Daí peguei o remo que estava sobrando e fiz uma perguntinha só: “Os dois querem voltar nadando pra beira do açude?”, e terminou o papo. Lá pelas tantas, misteriosamente a lanterna do Flávio começou a funcionar, parecia que era alimentada por conversa fiada. Duzentas bóias-loucas depois, dois muçuns brigando com as traíras, meia carga de latinhas de cerveja e três bundas achatadas pelos confortáveis bancos da canoa, findou a primeira revisão. Hora de voltar pro acampamento pra tomar mais umas e colocar o papo em dia. Em meio aos tradicionais mosquitos, que sempre se fazem presentes, goles de cerveja e Bostofon recolhi, dentre tantas, algumas reflexões aproveitáveis e que devem acontecer com todo mundo.

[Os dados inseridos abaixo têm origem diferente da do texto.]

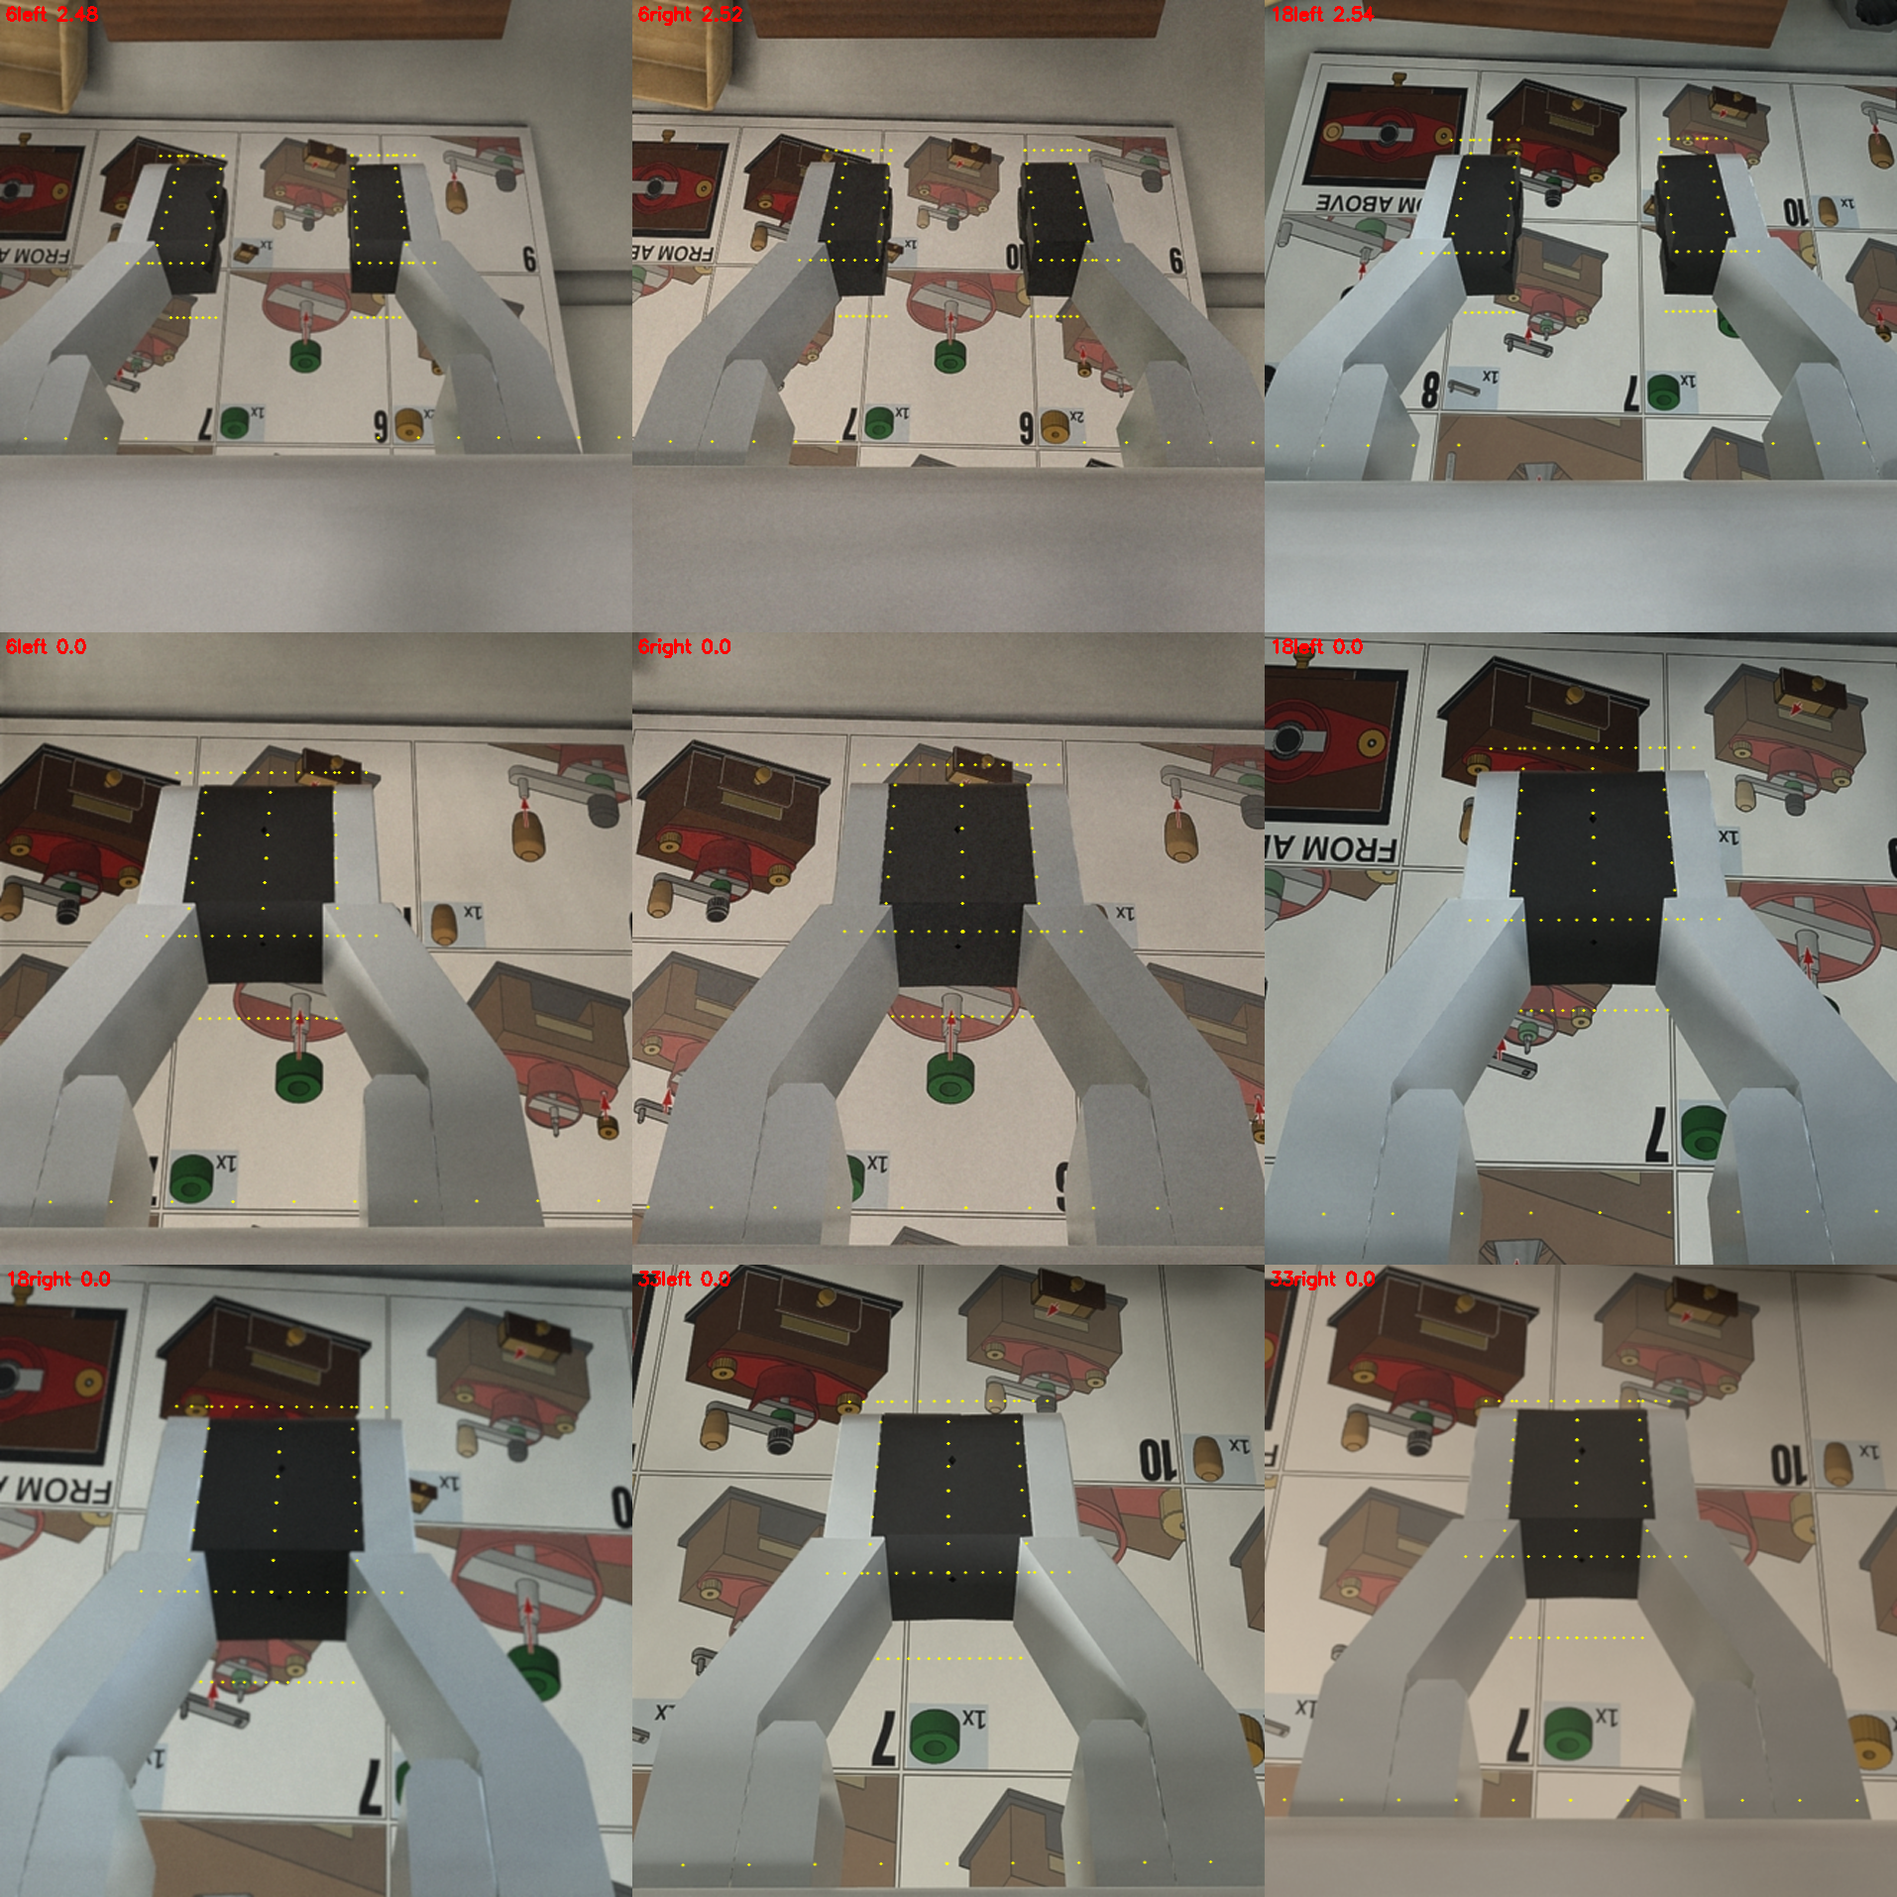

Senão vejamos:
Por que muçum engole todo o anzol?
Por que a menor traíra engole o maior anzol?
Por que os borrachudos pegam sempre nas “pestanas” e os mosquitos nas orelhas?
Por que uma mesma bosta de vaca é pisada várias vezes durante a pescaria?
Por que sempre tem um espinho esperando a parte do pé que está fora do chinelo? Por falar em espinhos, vai aqui um conselho do velho pescador Flávio: nunca tire um espinho na pescaria; deixe para tirar em casa e desta forma você não corre o risco de cravar outro no lugar.
Bom, por hoje era isto. Qualquer dia desses volto com a terceira e última parte das venturas e desventuras, onde pretendo abordar o juntamento da tralha, a ressaca pós-pesca e a difícil arte de fazer com que unhas realmente se pareçam com unhas e cabelos deixem de ter aparência de crinas.
PS.: Para quem não sabe, Bostofon é bosta seca de vaca (ou boi) atirada por cima de um braseiro e que dá uma fumaça danada de boa para espantar mosquitos.